Насчёт красного уголка Гуревич хватил лишку. В прошлую субботу сделали там концерт. Веня читал Бориса Слуцкого «В райбане были вы иль нет?». Аплодисменты честно поделил пополам — половину поэту, пятьдесят процентов себе.

Вспомнив обо всём, Веня вздохнул, виновато посмотрел на Гуревича и робко возразил:

— Так я же поспорил.

Гуревич махнул рукой, у него не было больше ни аргументов, ни слов.

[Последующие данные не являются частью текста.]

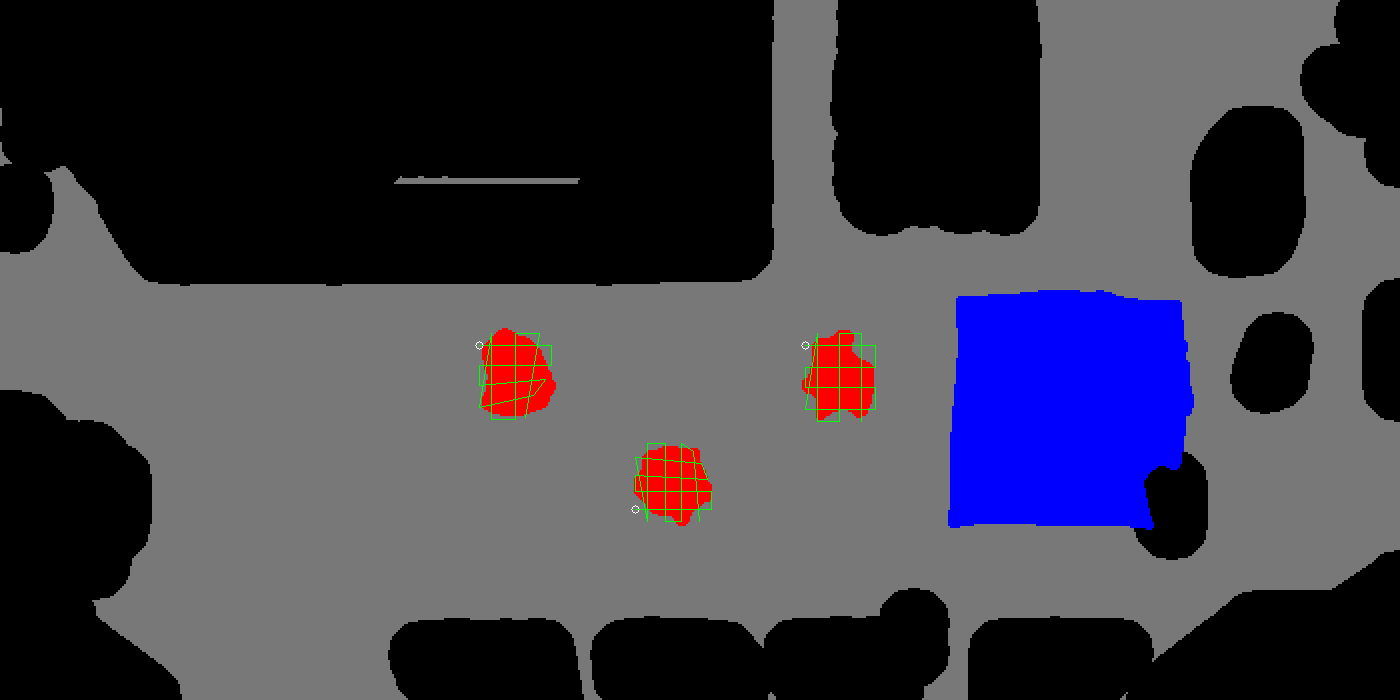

Сбросить бы мне сейчас этак пятнадцать лет, думал Гуревич, я бы потягался с тобой, чёрт возьми. Я бы показал тебе где раки зимуют и удивил людей чудесами.

И он молча принялся за недостиранную сорочку.

Они помолчали.

— Сегодня кому-то надо поехать в город и на обратном пути завернуть на узловую, — сказал начальник колонны и нахмурился. Он знал, когда ему нужно было хмуриться, потому что имел на людей особое чутьё, как рыболов на крючки.

Веня отлично понял, что эти слова относятся к нему. Он вытер тыльной стороной ладони у себя под носом и сделал вид, что ничего не понял.

— Ясно? — хмуро спросил Гуревич.

Притворяться было бессмысленно, но Веня всё-таки сказал с надеждой:

— Так сегодня в посёлке танцы. А до города два дня езды.